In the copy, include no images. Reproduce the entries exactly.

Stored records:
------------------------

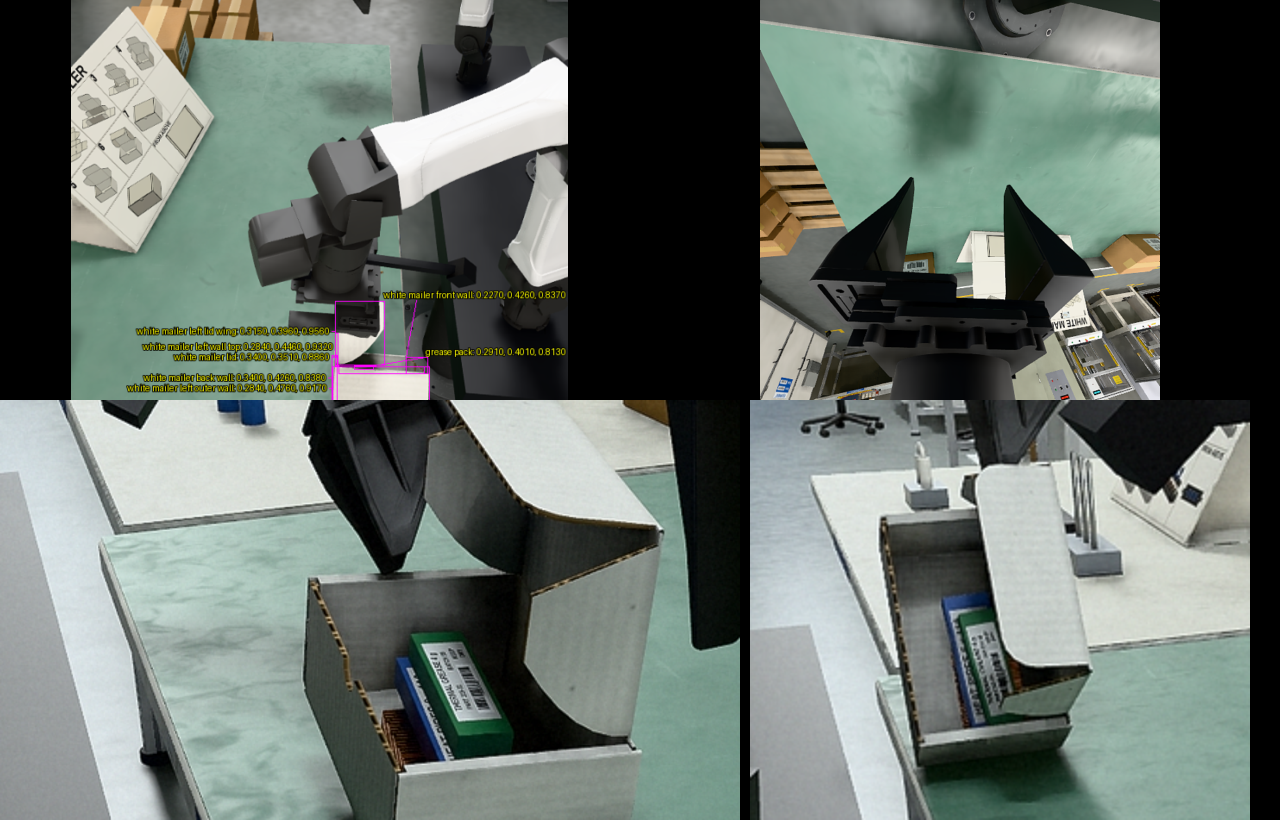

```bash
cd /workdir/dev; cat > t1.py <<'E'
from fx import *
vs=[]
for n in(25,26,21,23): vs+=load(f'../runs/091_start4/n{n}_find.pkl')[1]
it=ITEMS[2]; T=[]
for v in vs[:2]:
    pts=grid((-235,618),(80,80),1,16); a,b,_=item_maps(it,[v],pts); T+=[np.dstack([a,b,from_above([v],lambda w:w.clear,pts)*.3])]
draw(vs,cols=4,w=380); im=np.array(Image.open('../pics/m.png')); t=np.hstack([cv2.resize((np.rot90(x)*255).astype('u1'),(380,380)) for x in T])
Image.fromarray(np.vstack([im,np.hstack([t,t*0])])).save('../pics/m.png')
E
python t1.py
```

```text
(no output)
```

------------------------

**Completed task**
```bash
cd /workdir/dev; cat > t1.py <<'E'
from fx import *
vs=[]
for n in(25,26,21,23): vs+=load(f'../runs/091_start4/n{n}_find.pkl')[1]
it=ITEMS[2]; T=[]
for v in vs[:2]:
    pts=grid((-235,618),(80,80),1,16); a,b,_=item_maps(it,[v],pts); T+=[np.dstack([a,b,from_above([v],lambda w:w.clear,pts)*.3])]
draw(vs,cols=4,w=380); im=np.array(Image.open('../pics/m.png')); t=np.hstack([cv2.resize((np.rot90(x)*255).astype('u1'),(380,380)) for x in T])
Image.fromarray(np.vstack([im,np.hstack([t,t*0])])).save('../pics/m.png')
E
python t1.py
```

```text
(no output)
```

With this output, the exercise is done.